Gen. Robert E. Lee / photograhed by Brady, N.Y. ; engraved by J.C. McRae, N.Y. Prints & Photographs Division, Library of Congress.

When the Civil War began, Lincoln’s army was under the command of a well-seasoned war hero, General Winfield Scott. For the task at hand, though, his reputation served little, since Scott, whose initial Army commission had been issued in 1808, was 74. Obese and suffering from gout, he was unable to lead troops into battle since he could no longer mount a horse. To take his place, Scott put forth the name of one of the superb young officers who had served on his staff during the Mexican-American War: Robert E. Lee.

Lee, a native Virginian, chose a different path – one which radically changed his destiny and that of thousands of men who faithfully served under him. He declined Lincoln’s invitation to take Scott’s place, resigned his commission in the U.S. Army, and, on June 1, 1862, assumed command of the Army of Northern Virginia (he would not be named Confederate Commander-in-Chief until late January of 1865, barely three months before the war ended). In choosing to fight for the South, he joined four other fellow West Point graduates – Joseph E. Johnston, Samuel Cooper, Albert S. Johnston, and P.G.T. Beauregard – as commanders of the various armies of the Confederacy. The aged Scott held onto the command of Union forces until he relinquished it to George McClellan in November.

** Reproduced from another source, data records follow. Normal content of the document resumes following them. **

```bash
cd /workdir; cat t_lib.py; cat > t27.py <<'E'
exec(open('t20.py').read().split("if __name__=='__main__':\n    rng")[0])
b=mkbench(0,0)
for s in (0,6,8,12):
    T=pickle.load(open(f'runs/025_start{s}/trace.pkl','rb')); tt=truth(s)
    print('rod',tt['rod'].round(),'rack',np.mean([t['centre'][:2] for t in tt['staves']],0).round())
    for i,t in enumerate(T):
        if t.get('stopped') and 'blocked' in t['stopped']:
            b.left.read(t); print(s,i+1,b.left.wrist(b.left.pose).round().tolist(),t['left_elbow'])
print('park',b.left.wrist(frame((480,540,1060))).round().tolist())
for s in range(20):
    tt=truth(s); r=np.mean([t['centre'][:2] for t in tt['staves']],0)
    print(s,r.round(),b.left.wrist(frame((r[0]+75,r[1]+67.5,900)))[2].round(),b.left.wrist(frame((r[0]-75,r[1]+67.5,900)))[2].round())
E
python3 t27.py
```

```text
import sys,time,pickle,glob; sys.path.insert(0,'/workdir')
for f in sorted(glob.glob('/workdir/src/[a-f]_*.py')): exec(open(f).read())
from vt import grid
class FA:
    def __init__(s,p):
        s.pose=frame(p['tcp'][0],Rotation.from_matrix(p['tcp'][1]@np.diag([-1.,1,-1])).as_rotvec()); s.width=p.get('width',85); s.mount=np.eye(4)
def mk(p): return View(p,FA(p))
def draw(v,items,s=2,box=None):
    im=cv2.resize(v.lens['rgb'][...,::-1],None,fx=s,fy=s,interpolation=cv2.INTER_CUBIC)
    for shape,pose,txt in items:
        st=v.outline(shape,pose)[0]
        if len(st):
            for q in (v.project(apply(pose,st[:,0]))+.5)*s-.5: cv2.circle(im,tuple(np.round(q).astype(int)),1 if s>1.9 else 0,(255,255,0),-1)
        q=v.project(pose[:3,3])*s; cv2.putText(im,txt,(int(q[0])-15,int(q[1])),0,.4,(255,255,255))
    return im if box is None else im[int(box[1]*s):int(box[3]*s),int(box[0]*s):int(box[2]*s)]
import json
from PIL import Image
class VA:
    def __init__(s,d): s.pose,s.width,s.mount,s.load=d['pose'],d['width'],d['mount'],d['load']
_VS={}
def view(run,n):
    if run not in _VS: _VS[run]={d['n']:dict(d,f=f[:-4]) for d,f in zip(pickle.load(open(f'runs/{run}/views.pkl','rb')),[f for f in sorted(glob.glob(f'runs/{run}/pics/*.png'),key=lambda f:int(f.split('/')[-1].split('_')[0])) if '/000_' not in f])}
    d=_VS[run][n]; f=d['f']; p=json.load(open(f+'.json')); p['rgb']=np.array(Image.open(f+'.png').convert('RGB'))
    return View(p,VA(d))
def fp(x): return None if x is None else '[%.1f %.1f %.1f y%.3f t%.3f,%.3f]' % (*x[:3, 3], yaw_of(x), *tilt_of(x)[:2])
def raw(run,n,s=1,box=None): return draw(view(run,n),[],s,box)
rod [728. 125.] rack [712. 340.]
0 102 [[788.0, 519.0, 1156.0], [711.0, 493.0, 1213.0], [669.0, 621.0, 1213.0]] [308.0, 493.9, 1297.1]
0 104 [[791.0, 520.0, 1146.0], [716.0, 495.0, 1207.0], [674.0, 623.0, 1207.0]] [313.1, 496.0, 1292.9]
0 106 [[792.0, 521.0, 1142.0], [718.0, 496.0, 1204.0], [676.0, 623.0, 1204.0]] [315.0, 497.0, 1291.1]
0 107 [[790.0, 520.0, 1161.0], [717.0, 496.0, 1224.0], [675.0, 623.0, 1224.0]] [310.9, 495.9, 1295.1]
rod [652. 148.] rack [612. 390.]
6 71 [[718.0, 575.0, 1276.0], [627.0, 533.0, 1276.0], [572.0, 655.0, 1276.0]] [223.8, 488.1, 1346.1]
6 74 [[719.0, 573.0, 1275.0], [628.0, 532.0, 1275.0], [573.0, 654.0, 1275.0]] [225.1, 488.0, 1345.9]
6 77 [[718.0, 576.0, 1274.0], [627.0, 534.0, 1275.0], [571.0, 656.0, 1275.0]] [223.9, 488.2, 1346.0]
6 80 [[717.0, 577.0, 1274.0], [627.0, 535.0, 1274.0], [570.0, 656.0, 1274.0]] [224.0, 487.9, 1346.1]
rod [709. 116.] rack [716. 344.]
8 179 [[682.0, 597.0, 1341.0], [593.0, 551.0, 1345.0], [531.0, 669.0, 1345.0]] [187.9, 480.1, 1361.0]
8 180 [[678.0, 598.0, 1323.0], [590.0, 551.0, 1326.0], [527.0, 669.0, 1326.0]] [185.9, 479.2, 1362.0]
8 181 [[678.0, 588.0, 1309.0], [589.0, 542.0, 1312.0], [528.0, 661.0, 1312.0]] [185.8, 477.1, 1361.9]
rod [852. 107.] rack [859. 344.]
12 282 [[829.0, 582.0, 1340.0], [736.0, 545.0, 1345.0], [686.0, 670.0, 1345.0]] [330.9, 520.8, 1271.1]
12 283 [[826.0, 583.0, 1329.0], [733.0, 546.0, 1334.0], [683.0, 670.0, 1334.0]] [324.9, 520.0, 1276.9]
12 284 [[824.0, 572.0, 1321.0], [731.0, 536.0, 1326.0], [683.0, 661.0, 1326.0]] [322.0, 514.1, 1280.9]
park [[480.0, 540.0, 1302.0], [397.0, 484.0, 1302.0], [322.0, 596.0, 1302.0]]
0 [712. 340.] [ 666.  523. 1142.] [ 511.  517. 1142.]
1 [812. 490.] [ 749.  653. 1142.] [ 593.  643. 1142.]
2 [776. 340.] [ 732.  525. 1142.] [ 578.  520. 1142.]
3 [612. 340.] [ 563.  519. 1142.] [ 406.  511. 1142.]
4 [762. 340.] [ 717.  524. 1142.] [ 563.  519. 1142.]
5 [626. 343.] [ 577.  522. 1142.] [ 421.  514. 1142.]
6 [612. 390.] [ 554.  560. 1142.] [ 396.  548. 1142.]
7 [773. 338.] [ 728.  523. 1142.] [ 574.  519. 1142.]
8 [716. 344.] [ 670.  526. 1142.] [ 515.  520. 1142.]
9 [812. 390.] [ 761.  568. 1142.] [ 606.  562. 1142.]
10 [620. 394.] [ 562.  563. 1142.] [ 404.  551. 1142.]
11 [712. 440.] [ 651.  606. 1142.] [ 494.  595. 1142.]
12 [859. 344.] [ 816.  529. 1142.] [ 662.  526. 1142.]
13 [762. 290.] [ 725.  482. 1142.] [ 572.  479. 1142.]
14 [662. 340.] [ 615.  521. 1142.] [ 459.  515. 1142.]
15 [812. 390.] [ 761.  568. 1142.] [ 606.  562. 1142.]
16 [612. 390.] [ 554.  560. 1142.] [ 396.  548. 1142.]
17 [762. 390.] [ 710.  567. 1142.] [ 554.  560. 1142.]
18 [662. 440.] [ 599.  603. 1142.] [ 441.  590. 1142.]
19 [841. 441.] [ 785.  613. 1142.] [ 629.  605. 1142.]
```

At the beginning of the war, Northerners celebrated the Union commander in the piano piece “The American Hero’s March,” its title referring more to Scott’s military past than to his future. It would take some time for Lee to gain sufficient reputation to warrant similar musical tributes, but this grand march, published in 1863, serves as one example of the music that memorializes his role in the Civil War.

Comments (2)

  1. That year is not correct. Lee would take command on that date in 1862 following the battle of Seven Pines where his predecessor Joseph E. Johnston was wounded.

    • Thank you! We have corrected the error in this archived blog post.